Che differenze ci sono tra l’acqua tipo questa, che possiamo trovare nel mantello di un pianeta come Urano o Nettuno, rispetto a quella del ghiaccio che conosciamo qui sulla Terra, quello che usiamo per fare il mojito, per intenderci?

«Il ghiaccio che troviamo sulla Terra, stabile a basse temperature, è il cosiddetto ghiaccio esagonale, in cui la disposizione degli atomi è caratterizzata da una struttura cristallina aperta e a bassa densità (più bassa dell’acqua liquida). Cambiando le condizioni di pressione e temperature il ghiaccio può diventare acqua (scaldando) o assumere una struttura cristallina diversa (comprimendo). Ecco perché all’interno di pianeti tipo Urano e Nettuno, nei quali ci aspettiamo pressioni di centinaia di miliardi di Pascal e migliaia di gradi Kelvin, l’acqua avrà una struttura e delle proprietà sicuramente diverse da quelle del ghiaccio che usiamo per fare il mojito! Probabilmente l’interno dei pianeti non sarà formato da acqua pura, ma da composti e misture di carbonio, idrogeno, ossigeno e azoto.
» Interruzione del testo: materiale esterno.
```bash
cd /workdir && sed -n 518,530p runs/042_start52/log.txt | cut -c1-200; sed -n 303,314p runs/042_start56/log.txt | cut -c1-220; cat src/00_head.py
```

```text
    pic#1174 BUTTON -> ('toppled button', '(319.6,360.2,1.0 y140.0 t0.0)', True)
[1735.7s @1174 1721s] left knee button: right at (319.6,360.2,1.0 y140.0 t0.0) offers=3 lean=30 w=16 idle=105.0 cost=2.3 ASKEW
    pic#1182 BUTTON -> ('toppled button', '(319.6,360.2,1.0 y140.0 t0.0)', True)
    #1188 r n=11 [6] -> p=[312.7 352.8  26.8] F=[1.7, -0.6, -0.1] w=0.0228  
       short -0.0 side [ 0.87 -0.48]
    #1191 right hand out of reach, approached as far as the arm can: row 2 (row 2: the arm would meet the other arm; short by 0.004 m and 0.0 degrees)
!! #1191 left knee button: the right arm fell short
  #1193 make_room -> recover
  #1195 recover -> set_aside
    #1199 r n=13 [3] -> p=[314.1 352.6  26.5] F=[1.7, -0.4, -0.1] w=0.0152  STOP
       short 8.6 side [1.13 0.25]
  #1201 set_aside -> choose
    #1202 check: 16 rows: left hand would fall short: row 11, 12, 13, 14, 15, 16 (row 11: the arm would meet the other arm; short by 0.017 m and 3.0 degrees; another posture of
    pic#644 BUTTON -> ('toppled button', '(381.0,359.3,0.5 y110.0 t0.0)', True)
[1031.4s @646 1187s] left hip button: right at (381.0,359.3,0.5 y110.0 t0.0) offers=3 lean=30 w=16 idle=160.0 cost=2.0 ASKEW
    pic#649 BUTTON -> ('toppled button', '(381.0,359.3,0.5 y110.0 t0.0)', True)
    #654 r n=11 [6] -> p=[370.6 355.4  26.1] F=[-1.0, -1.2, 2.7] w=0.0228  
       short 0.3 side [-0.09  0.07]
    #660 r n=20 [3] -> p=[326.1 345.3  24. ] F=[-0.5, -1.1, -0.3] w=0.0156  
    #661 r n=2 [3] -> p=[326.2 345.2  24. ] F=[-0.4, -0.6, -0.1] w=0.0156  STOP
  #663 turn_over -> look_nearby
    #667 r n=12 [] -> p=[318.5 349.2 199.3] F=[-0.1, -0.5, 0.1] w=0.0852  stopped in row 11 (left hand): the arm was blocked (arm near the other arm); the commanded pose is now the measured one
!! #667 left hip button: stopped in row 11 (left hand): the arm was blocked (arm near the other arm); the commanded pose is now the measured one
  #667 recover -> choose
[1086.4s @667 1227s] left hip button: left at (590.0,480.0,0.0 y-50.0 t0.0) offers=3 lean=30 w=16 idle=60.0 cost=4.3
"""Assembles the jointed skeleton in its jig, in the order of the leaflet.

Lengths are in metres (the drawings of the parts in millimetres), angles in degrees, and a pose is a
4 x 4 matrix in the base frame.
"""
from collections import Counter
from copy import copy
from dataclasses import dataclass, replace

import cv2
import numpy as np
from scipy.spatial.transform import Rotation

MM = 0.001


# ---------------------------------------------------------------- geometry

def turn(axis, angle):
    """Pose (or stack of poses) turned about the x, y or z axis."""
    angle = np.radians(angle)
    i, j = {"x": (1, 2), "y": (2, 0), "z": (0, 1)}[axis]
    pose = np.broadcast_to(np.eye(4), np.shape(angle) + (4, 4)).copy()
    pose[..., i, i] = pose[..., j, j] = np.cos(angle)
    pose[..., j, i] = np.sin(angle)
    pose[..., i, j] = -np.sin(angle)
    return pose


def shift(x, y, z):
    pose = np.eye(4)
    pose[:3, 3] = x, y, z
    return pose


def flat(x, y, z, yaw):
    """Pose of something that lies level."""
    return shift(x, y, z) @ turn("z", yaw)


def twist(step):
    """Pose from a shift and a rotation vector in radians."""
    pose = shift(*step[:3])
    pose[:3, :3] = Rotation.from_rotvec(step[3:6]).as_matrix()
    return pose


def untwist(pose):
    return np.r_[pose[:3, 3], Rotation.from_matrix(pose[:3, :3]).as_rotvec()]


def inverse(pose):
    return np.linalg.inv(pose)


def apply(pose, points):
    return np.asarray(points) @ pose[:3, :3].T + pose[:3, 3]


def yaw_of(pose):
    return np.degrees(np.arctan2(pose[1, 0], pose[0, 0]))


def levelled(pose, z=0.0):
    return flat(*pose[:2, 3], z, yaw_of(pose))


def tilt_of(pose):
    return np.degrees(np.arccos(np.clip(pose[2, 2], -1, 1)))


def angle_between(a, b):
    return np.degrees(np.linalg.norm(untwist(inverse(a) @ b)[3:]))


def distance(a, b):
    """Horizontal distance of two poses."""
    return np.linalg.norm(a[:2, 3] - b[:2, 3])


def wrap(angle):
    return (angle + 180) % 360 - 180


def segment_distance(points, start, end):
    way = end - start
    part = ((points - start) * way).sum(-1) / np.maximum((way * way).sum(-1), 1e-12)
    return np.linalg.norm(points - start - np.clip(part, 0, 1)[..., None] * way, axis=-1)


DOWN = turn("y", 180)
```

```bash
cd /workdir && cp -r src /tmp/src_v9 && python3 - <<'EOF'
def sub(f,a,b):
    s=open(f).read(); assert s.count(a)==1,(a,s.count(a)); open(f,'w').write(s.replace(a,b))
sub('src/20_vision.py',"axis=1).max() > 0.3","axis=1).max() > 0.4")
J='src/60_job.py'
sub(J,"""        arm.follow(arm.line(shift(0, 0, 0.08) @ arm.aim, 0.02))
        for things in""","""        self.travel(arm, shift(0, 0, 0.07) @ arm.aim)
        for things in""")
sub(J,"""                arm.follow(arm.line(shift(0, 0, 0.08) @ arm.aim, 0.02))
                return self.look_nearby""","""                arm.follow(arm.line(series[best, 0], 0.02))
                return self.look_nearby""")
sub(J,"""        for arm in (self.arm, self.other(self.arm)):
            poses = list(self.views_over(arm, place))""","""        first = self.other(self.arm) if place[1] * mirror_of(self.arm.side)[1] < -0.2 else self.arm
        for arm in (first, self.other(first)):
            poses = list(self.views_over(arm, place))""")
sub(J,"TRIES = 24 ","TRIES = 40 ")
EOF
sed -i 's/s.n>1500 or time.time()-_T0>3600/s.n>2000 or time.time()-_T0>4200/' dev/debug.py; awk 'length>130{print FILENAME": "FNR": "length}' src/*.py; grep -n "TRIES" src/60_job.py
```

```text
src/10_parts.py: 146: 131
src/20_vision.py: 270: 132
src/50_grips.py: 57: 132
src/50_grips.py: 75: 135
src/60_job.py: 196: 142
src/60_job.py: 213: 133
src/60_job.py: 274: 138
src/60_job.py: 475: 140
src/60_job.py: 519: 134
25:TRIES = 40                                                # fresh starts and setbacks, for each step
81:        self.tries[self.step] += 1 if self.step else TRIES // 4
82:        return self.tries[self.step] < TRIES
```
Lo studio delle proprietà dell’acqua pura alle condizioni che ci aspettiamo all’interno di questi pianeti è comunque un primo passo verso una comprensione più approfondita dei meccanismi che hanno portato alla formazione di questi pianeti».

Quali sono le implicazioni e gli sviluppi futuri di questo lavoro? 

«Le implicazioni si possono identificare su diversi fronti: per quanto riguarda la fisica fondamentale, è la prima osservazione sperimentale che questo stato della materia, predetto sulla base di calcoli teorici più di 30 anni fa, esiste nell’acqua. Un’altra implicazione per le scienze riguarda il campo magnetico di questi pianeti, che è intimamente legato a come si sono formati ed evoluti. La visione di molti planetologi è che Urano e Nettuno siano caratterizzati da una struttura interna formata da fluidi convettivi. Altri hanno invece postulato una struttura a strati, con un sottile strato fluido e un mantello di ghiaccio superionico per spiegare le anomalie del campo magnetico di questi pianeti. La scoperta che il ghiaccio è in effetti superionico alle condizioni interne di Urano e Nettuno dà credito a questa teoria. Anche gli sviluppi futuri sono molteplici. Una domanda ovvia è: qual è l’effettiva struttura dell’ossigeno nell’acqua superionica? Con esperimenti di diffrazione X si potrà rispondere a tale quesito. Ulteriori sviluppi riguardano l’esplorazione del diagramma di fase dell’acqua a più alte pressioni per vedere fino a dove si estende il dominio di stabilità del ghiaccio superionico. Non tralasciamo, ovviamente, lo studio delle misture di C-H-O-N per avere un’idea più precisa di cosa succede all’interno di questi pianeti».